The US navy has announced that the USS Gerald R Ford, regarded as the world’s newest and largest aircraft carrier, has entered the area of responsibility of the US Southern Command, which covers Latin America and the Caribbean.
The deployment of the ship and the strike group it leads – which includes dozens of aircraft and destroyer ships – had been announced nearly three weeks ago, and its arrival marks an escalation in the military buildup between the US and Venezuela.
The regime of the Venezuelan president, Nicolás Maduro, meanwhile, announced what it called a “massive deployment” of land, sea, air, river and missile forces, as well as civilian militia, to counter the US naval presence off its coast.
The US carrier joins other warships, a nuclear-powered submarine and aircraft based in Puerto Rico, forming the largest US military presence in the region in decades – seen as the biggest since the invasion of Panama in 1989.
Donald Trump has sought to justify the massive military buildup as part of his “war on drugs”, targeting traffickers allegedly smuggling narcotics through Caribbean and Pacific waters. That campaign has included airstrikes on boats that have so far killed at least 76 people in South American waters since September.
Sean Parnell, the chief Pentagon spokesperson, said in a statement released by the US navy that the arrival of the USS Gerald R Ford, with “more than 4,000 sailors and dozens of tactical aircraft aboard”, will “bolster US capacity to detect, monitor, and disrupt illicit actors and activities” in the region.
“These forces will enhance and augment existing capabilities to disrupt narcotics trafficking and degrade and dismantle transnational criminal organisations,” he added.
Many analysts see the attacks on boats and the growing military buildup as a way to pressure Maduro to step down after stealing last year’s election.

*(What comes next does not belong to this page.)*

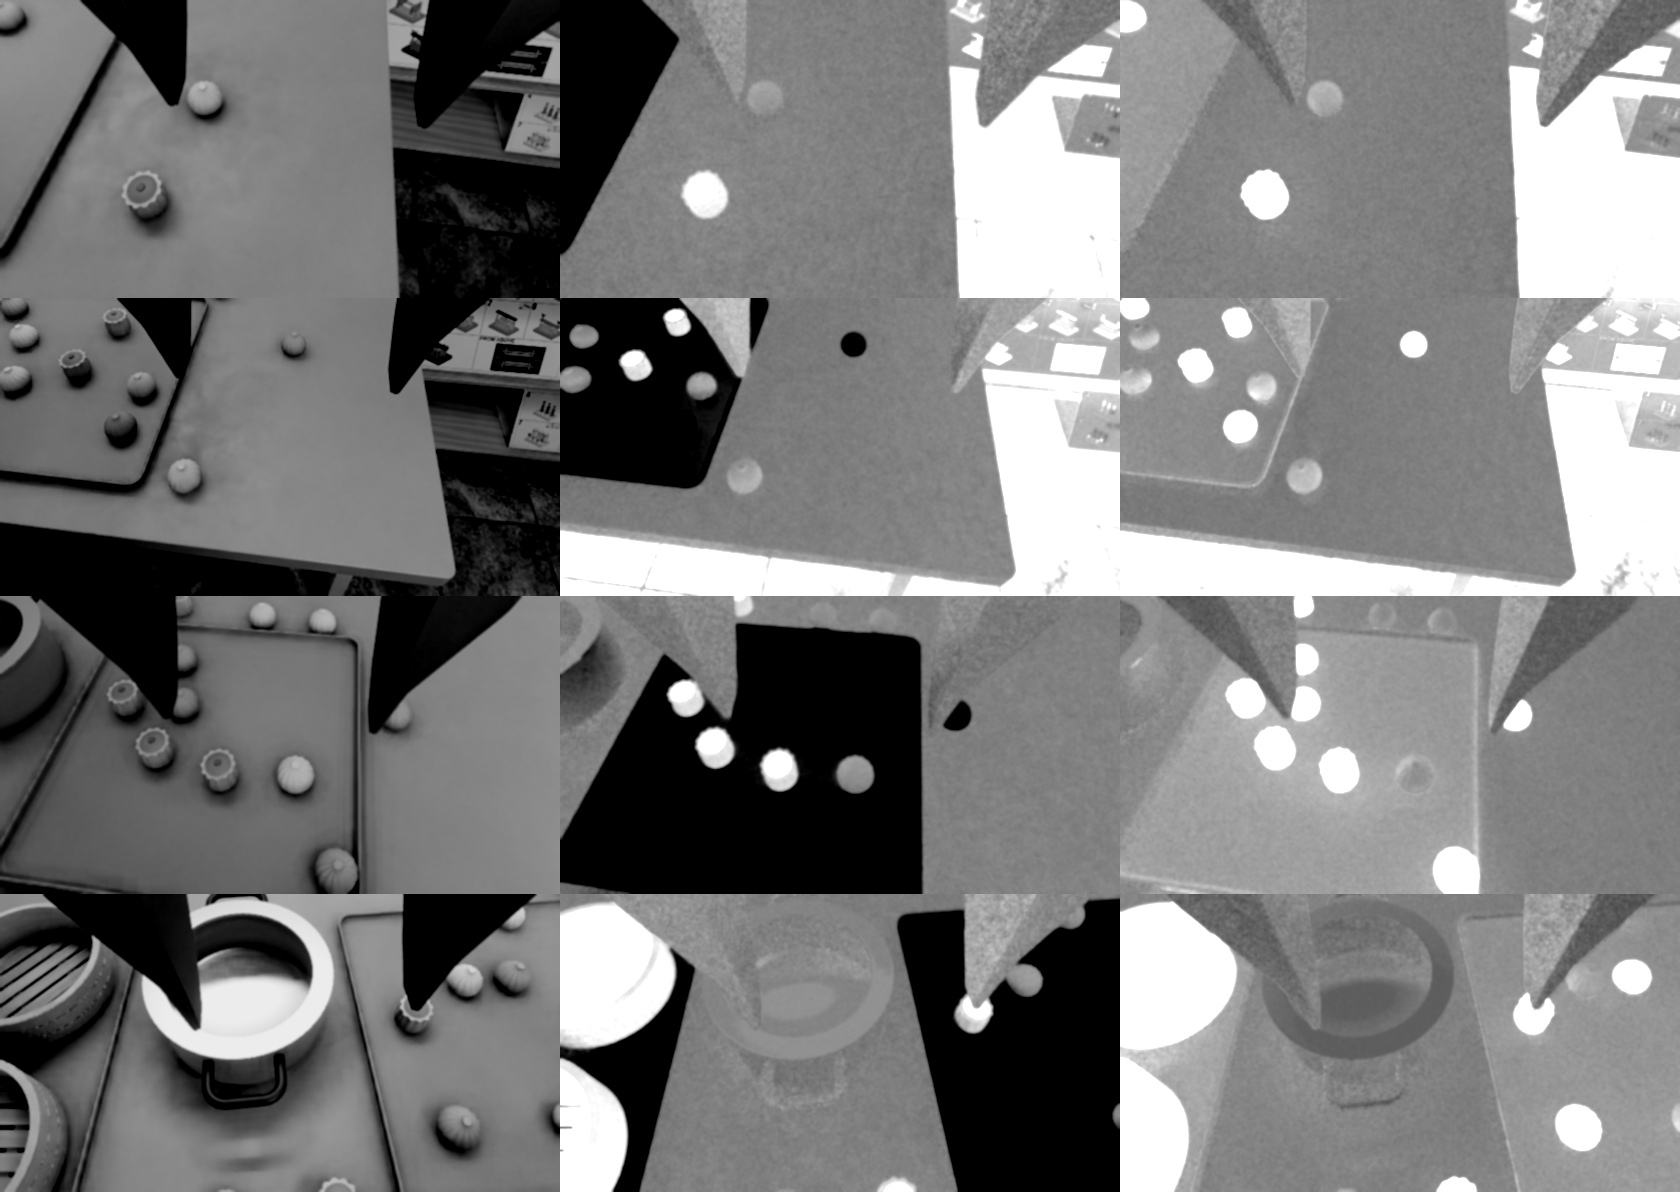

Maduro has accused the US of “fabricating a new war” and said the naval deployment represents “the greatest threat our continent has faced in the past 100 years”.
On Tuesday, before the US navy confirmed the carrier’s arrival, the Venezuelan regime announced a new phase of its military deployment against what it called the US “imperial threats”, with state television broadcasting footage of military leaders giving speeches across several states.
On Sunday, at the close of the Community of Latin American and Caribbean States (Celac) summit in Colombia, a joint declaration signed by 58 of the 60 nations present rejected “the use or threat of use of force and any action not in accordance with international law and the Charter of the United Nations” – without making any direct reference to the US.
Venezuela and Nicaragua were the only countries not to sign the declaration, but Maduro’s regime had reportedly expected a stronger condemnation of the US.
Brazil’s president, Luiz Inácio Lula da Silva, who is negotiating a deal with Trump to cut tariffs on Brazilian imports by more than 50%, also avoided any direct mention of Washington.
He said: “We are a zone of peace. We don’t need war here. The problem in Venezuela is a political one, and it must be resolved through politics.”